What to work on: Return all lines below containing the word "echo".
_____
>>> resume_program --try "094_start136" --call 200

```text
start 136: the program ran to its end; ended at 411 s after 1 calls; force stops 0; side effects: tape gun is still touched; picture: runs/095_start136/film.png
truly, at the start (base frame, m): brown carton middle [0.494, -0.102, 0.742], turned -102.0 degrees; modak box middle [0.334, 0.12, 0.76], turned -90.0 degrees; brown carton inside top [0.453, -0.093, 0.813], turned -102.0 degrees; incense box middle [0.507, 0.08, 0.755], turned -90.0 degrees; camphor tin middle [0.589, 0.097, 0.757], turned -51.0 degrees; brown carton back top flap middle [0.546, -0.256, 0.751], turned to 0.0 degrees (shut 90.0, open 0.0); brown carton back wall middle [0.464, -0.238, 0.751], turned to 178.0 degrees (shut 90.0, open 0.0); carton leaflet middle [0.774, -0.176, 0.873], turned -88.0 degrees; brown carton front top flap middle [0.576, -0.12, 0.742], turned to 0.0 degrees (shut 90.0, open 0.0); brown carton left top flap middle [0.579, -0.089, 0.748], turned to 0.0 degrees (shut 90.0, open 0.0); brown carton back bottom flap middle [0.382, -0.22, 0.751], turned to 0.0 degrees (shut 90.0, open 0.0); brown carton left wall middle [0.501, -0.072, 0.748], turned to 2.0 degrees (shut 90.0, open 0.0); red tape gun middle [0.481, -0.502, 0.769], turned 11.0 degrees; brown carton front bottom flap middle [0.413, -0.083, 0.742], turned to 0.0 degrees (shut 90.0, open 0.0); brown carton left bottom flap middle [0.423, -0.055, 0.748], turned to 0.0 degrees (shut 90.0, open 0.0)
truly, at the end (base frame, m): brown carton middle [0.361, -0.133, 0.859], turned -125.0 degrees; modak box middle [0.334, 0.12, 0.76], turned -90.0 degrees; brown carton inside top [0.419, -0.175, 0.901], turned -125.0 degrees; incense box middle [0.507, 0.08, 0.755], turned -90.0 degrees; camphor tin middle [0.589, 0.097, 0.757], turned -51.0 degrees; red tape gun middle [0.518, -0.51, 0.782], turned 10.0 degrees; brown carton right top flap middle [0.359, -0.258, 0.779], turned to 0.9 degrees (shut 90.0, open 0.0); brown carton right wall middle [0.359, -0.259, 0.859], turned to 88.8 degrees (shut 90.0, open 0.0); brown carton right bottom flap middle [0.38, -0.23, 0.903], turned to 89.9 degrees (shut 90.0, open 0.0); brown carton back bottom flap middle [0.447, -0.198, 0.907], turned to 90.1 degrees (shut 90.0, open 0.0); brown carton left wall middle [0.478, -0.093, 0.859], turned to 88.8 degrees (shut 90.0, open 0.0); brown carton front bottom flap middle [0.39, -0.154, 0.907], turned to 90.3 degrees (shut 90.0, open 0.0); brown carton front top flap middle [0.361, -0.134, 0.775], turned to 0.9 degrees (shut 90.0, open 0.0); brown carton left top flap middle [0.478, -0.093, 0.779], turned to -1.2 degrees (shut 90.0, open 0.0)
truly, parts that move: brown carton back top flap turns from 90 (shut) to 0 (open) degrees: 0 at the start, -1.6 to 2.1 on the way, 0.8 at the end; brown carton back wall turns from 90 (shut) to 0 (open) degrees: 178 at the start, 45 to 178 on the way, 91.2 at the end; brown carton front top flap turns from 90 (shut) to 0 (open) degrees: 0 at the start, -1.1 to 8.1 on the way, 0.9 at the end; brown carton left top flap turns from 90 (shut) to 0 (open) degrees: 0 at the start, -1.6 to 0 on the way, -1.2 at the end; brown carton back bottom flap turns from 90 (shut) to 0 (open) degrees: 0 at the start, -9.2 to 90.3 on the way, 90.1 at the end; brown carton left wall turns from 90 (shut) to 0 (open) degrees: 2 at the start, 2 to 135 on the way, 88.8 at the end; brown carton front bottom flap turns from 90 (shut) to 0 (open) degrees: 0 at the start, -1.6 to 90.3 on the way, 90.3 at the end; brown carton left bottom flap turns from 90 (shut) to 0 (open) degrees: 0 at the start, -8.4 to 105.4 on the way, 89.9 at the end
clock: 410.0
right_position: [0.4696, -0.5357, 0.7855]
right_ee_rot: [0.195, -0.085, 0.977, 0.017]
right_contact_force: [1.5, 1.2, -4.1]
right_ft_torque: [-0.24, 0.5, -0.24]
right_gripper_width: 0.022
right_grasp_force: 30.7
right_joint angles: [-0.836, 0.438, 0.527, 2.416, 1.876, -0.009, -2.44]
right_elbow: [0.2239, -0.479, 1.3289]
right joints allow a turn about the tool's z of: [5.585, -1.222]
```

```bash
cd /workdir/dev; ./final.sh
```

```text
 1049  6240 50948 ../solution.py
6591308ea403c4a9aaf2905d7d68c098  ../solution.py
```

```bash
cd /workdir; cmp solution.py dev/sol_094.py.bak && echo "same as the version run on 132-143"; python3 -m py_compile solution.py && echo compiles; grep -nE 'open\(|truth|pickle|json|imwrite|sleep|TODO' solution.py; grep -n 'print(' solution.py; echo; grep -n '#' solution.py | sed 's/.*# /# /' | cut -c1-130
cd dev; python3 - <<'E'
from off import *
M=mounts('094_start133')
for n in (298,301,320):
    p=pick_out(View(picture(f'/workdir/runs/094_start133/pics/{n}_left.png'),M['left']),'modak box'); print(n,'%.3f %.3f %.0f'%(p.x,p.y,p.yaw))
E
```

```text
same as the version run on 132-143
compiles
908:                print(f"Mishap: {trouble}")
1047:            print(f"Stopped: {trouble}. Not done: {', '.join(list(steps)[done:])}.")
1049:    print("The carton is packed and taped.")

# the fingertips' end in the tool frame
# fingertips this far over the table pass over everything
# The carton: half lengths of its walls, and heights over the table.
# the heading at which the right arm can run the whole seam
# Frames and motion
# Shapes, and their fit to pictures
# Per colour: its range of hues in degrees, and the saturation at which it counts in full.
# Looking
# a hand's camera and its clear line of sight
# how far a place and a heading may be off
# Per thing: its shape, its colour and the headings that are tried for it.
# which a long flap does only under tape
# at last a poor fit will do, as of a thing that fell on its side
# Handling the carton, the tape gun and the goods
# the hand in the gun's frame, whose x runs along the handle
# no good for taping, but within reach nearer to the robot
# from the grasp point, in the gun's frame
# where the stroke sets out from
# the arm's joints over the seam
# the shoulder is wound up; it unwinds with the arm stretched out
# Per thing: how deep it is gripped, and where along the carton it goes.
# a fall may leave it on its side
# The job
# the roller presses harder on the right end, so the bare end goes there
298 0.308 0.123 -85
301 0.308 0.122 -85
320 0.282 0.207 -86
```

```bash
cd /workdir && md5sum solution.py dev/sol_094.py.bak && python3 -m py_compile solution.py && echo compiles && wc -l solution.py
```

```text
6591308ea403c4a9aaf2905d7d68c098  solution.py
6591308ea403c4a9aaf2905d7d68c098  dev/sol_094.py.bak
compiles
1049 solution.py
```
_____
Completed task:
cd /workdir; cmp solution.py dev/sol_094.py.bak && echo "same as the version run on 132-143"; python3 -m py_compile solution.py && echo compiles; grep -nE 'open\(|truth|pickle|json|imwrite|sleep|TODO' solution.py; grep -n 'print(' solution.py; echo; grep -n '#' solution.py | sed 's/.*# /# /' | cut -c1-130
cd /workdir && md5sum solution.py dev/sol_094.py.bak && python3 -m py_compile solution.py && echo compiles && wc -l solution.py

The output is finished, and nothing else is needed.